I know the Nazi’s were big fans of her writings, but considering that the Nazi’s were nutbags, I have to wonder if anyone else thinks that she did valid work. Is she simply a flake, whose remembered solely because some of the evilest folks to walk the face of the earth seized upon her writings as justifications for their own brutality? Or is she a serious writer/thinker who had the misfortune of having the bad guys twisting her work into the force behind darkest hours of human history?

Generally, she’s simply recognized as a flake. I don’t know anyone who pays a lot of attention to the fact that some Nazis might have borrowed some of her stuff. She is mostly considered a rather harmless kook. Martin Gardner’s Fads and Fallacies in the Name of Science mentions her and the Theosophists a few times in passing, but does not dwell on her. L. Sprague de Camp has a good laugh at her in his Ancinet Engineers and his book on Atlantis (the title of which I forget), but I have never seen anyone blame her for the fact that the Nazis were stupid enough to believe some Theosophist tripe.

As it happens, my grandfather wrote a book on Theosophy, and published many papers on Blavatsky. He and I talked frequently. I’d never heard of the Nazis being fond of her work. In general, they avoided anything that implied morality and personal responsibility.

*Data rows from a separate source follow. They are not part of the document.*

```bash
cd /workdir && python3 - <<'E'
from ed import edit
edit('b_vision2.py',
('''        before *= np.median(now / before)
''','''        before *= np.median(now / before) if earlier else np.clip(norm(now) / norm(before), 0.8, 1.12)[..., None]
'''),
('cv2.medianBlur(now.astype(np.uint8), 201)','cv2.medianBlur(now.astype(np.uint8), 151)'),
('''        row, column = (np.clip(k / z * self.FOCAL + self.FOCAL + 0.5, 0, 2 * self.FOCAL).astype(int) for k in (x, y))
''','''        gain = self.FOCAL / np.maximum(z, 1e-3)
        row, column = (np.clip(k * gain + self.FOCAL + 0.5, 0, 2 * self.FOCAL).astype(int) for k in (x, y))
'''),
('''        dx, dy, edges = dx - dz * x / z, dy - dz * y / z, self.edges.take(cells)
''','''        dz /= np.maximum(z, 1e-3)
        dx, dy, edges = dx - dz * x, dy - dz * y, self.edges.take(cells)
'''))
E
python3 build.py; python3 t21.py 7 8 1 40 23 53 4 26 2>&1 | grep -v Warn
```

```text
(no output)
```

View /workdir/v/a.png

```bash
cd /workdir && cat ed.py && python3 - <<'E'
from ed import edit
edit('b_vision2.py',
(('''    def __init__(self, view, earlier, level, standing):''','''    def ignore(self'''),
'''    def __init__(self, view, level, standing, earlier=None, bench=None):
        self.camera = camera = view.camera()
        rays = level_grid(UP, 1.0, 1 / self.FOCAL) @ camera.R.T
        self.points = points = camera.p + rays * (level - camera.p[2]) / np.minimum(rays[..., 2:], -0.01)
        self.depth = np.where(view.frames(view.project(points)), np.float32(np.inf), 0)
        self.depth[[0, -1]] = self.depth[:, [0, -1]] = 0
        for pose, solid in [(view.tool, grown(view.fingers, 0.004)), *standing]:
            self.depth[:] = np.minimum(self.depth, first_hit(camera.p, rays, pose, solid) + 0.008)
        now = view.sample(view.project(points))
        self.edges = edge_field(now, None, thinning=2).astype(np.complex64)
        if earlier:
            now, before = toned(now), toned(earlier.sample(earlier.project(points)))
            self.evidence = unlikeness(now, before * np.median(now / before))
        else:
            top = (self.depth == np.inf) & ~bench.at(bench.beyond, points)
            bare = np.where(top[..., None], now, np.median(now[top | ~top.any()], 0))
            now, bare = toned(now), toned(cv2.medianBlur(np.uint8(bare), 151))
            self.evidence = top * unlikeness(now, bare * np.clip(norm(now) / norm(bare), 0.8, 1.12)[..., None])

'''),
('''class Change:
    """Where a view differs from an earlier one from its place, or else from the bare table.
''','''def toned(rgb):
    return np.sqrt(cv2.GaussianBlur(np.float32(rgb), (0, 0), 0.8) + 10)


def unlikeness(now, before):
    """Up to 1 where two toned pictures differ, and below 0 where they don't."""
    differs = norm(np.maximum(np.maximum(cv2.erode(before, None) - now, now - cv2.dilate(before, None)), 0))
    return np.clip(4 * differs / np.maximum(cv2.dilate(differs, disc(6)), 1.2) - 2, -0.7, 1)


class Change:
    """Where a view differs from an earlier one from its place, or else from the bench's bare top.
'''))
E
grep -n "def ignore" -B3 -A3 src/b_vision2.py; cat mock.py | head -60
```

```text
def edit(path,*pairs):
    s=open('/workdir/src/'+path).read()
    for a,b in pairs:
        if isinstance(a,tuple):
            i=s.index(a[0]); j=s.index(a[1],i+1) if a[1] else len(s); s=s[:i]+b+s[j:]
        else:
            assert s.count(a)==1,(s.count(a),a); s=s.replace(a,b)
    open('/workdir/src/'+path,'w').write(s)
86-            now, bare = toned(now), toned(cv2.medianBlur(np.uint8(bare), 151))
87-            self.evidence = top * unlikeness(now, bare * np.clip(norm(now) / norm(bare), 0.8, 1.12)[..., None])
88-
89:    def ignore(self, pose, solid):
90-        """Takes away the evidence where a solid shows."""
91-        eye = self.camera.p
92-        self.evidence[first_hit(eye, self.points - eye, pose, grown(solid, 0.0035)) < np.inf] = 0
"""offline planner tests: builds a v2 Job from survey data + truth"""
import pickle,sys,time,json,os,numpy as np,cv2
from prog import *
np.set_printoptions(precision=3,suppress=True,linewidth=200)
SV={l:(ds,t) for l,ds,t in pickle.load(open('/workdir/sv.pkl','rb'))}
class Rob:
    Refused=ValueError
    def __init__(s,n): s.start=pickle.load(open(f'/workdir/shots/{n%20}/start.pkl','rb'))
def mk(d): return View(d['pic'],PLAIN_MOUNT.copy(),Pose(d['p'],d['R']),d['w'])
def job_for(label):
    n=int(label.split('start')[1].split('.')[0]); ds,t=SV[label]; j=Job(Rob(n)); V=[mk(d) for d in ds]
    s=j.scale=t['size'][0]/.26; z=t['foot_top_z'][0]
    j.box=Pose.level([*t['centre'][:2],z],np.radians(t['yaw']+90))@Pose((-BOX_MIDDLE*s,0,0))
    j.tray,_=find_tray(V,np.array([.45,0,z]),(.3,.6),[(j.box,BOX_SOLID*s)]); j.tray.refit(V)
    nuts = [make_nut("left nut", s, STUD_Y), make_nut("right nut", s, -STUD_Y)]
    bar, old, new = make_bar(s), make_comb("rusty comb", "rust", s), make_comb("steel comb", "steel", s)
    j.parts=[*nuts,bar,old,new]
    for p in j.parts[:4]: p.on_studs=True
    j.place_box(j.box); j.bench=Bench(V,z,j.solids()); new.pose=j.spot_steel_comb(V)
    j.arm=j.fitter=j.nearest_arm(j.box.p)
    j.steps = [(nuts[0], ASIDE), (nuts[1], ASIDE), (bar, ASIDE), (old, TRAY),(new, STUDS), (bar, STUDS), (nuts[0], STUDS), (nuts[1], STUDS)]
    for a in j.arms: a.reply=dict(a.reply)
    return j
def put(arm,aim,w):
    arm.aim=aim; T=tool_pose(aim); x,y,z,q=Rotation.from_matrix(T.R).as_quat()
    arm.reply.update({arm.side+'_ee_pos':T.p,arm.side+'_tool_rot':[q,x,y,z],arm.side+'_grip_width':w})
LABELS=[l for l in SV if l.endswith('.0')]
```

As to whether she was a flake – sigh – well, it’s very complicated. She spurred many (extremely) intelligent people to contemplate their spiritual side.

What would you like to know? I’m not an expert, but I did go to “Theosophy School” for some years as a child.

L. Sprague de Camp’s book is Lost Continents, and it’s well worth reading. I have some other good books about Blavatsky and the Theosophists at home, but I can’t recall the titles. There is evidence that Blavatsky herself didn’t believe a lot of what she said, and it sounds pretty flaky to me.

One thing that’s annoying is that the Theosophists really messed up Western perceptions of Buddhism. Although some of them did some nice work (like Col. Olcott’s “Buddhist Catechism”), they also managed to promulgate some off-the-wall notions that aren’t really sound Buddhism at all. I was appalled to find that some of these had crept into the otherwise respectable book Buddhism by Christmas Humphreys, part of the Pelican series on Religion.

The Theosophists are still around, although their numbers are decreased. I once had the horrible experience of speaking at length about how absurd the Theosophical beliefs were to someone who, I later learned, had been raised in a Theosophical household. It was hard to look them in the eye later. What were the odds I’d run into one?

AFAIK, the Nazis didn’t directly subscribe to her specific ideas, but the whole late 19th Century general occultist type schools of thought and the ideas about secret/lost knowledge from ancient tribes (races) of masters of some sort had a powerful influence on Nazi theology/philosophy as practiced by some of the high leaders such as Himmler.

IIRC Blavatsky believed or stated she’d got some or all of her special knowledge from “masters” she’d met during her alleged travels in Tibet; Himmler later sent some expeditons there to seek out these masters and their knowledge. Himmler also had a whole pseudo-anthropoligical department dedicated to rediscovering the heritage of these lost masters, who were supposed to be the founders of the Aryan master race.